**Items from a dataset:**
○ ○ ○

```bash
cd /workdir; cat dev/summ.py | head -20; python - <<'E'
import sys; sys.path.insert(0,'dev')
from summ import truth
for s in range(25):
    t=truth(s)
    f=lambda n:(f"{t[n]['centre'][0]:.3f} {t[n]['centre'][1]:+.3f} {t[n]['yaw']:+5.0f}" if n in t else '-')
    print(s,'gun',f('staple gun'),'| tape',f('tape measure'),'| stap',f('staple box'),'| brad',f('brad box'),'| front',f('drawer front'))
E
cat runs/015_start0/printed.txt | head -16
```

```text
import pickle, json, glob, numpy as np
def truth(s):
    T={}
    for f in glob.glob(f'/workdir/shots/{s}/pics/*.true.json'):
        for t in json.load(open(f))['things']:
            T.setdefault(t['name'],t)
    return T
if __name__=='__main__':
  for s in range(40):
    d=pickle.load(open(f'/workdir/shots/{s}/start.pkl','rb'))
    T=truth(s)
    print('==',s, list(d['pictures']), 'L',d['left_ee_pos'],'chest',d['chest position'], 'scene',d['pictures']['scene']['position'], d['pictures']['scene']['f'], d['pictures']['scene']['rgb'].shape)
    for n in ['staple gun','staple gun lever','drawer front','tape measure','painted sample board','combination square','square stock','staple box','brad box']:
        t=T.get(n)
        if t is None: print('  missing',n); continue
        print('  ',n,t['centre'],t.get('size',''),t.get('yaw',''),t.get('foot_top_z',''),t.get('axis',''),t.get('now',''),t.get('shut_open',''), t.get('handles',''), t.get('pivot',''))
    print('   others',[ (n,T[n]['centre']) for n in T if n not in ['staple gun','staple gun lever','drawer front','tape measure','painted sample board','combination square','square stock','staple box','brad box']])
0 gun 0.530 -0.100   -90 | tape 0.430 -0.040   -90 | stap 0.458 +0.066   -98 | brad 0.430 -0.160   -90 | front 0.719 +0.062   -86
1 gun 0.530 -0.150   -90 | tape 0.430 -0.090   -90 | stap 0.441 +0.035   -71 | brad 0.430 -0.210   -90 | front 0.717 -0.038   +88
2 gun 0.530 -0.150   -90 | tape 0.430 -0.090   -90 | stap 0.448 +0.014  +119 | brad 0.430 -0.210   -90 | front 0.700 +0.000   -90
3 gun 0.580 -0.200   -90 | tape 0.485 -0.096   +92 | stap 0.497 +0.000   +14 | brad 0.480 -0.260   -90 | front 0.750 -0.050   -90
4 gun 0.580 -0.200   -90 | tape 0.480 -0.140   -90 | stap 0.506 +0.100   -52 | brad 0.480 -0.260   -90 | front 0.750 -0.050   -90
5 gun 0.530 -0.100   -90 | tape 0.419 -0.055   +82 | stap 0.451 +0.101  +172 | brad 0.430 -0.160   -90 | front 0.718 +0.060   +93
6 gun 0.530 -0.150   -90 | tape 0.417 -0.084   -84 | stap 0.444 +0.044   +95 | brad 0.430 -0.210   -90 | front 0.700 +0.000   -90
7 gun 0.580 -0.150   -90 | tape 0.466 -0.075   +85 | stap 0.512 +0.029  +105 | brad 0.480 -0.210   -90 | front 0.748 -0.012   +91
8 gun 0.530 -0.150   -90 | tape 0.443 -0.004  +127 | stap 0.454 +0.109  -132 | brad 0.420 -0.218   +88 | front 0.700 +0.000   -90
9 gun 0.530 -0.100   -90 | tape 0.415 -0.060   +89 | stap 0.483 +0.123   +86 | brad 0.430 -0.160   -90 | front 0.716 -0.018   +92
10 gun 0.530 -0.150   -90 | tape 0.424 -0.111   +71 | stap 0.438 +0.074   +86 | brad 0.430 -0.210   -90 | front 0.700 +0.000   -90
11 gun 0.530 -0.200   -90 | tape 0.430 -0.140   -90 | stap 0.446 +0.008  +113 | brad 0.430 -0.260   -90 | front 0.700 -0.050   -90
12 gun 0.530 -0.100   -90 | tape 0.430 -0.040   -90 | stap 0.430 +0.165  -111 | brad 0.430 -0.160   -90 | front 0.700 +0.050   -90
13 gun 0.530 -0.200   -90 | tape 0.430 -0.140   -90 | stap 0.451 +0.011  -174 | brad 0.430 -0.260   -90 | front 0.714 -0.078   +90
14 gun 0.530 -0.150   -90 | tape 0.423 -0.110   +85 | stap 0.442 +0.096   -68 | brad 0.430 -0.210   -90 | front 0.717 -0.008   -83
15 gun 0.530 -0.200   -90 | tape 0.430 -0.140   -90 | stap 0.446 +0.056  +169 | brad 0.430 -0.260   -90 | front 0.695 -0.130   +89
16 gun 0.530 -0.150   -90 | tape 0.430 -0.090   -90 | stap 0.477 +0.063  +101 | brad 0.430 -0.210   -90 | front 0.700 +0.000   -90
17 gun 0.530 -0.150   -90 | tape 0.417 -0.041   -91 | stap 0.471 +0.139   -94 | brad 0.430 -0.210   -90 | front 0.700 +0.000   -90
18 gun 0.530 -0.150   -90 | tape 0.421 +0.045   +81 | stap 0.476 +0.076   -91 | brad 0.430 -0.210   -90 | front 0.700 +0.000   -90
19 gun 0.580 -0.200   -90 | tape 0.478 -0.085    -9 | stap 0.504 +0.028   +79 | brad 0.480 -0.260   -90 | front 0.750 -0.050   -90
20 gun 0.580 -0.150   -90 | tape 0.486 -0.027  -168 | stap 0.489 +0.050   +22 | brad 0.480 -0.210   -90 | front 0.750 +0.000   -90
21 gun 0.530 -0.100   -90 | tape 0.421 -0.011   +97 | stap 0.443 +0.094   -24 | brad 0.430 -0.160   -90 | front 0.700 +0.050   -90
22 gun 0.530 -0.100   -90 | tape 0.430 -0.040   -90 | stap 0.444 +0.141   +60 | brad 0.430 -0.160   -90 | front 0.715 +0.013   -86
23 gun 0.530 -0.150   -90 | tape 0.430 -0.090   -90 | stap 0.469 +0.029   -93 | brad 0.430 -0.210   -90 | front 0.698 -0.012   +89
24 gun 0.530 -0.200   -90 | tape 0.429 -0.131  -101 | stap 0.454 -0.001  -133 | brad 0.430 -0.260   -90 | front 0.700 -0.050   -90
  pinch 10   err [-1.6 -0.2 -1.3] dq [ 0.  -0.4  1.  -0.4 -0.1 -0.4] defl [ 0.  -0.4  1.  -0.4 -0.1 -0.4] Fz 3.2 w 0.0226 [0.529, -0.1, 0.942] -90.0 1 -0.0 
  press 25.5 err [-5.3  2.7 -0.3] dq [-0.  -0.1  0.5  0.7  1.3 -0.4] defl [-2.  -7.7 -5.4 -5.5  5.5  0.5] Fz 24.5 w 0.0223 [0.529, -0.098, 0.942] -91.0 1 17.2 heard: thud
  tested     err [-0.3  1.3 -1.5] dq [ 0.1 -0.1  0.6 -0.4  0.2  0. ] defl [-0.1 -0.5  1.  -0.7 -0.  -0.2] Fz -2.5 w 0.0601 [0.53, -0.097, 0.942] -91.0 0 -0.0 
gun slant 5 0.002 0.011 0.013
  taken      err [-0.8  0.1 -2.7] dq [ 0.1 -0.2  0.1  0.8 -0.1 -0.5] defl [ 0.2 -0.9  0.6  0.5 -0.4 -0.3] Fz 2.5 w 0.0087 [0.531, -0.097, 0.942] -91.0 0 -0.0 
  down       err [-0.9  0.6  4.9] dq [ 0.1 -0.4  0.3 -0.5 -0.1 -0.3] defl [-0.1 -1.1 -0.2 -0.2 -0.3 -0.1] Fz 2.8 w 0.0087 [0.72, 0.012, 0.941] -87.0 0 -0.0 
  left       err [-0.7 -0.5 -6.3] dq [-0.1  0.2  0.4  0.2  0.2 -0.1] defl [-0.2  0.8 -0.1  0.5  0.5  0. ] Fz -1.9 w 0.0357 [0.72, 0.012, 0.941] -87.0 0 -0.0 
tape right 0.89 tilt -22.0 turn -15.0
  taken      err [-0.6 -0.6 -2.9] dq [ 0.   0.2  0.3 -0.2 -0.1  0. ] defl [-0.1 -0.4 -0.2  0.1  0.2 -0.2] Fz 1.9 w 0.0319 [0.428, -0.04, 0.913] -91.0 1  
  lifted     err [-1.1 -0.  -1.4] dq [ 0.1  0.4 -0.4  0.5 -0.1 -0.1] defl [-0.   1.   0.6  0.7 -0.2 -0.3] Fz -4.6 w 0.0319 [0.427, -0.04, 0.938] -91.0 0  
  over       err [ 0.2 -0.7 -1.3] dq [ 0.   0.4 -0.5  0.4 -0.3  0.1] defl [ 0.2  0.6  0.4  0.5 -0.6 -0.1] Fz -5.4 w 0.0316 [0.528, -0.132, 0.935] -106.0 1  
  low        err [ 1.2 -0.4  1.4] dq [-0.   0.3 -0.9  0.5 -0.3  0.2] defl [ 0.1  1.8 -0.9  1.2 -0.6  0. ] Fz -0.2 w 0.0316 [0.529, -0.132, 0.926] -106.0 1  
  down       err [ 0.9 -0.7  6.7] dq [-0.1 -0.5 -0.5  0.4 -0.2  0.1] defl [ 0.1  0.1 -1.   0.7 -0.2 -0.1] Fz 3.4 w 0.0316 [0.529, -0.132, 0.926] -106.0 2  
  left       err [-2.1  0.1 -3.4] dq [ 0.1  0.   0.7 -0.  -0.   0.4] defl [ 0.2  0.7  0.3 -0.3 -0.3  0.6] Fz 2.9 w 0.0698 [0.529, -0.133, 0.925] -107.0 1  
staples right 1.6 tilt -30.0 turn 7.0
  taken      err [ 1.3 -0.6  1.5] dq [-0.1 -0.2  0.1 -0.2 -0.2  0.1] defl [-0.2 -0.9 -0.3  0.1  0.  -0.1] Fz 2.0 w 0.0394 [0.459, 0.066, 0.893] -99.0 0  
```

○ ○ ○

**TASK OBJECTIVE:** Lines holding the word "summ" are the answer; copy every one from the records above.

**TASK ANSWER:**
cd /workdir; cat dev/summ.py | head -20; python - <<'E'
from summ import truth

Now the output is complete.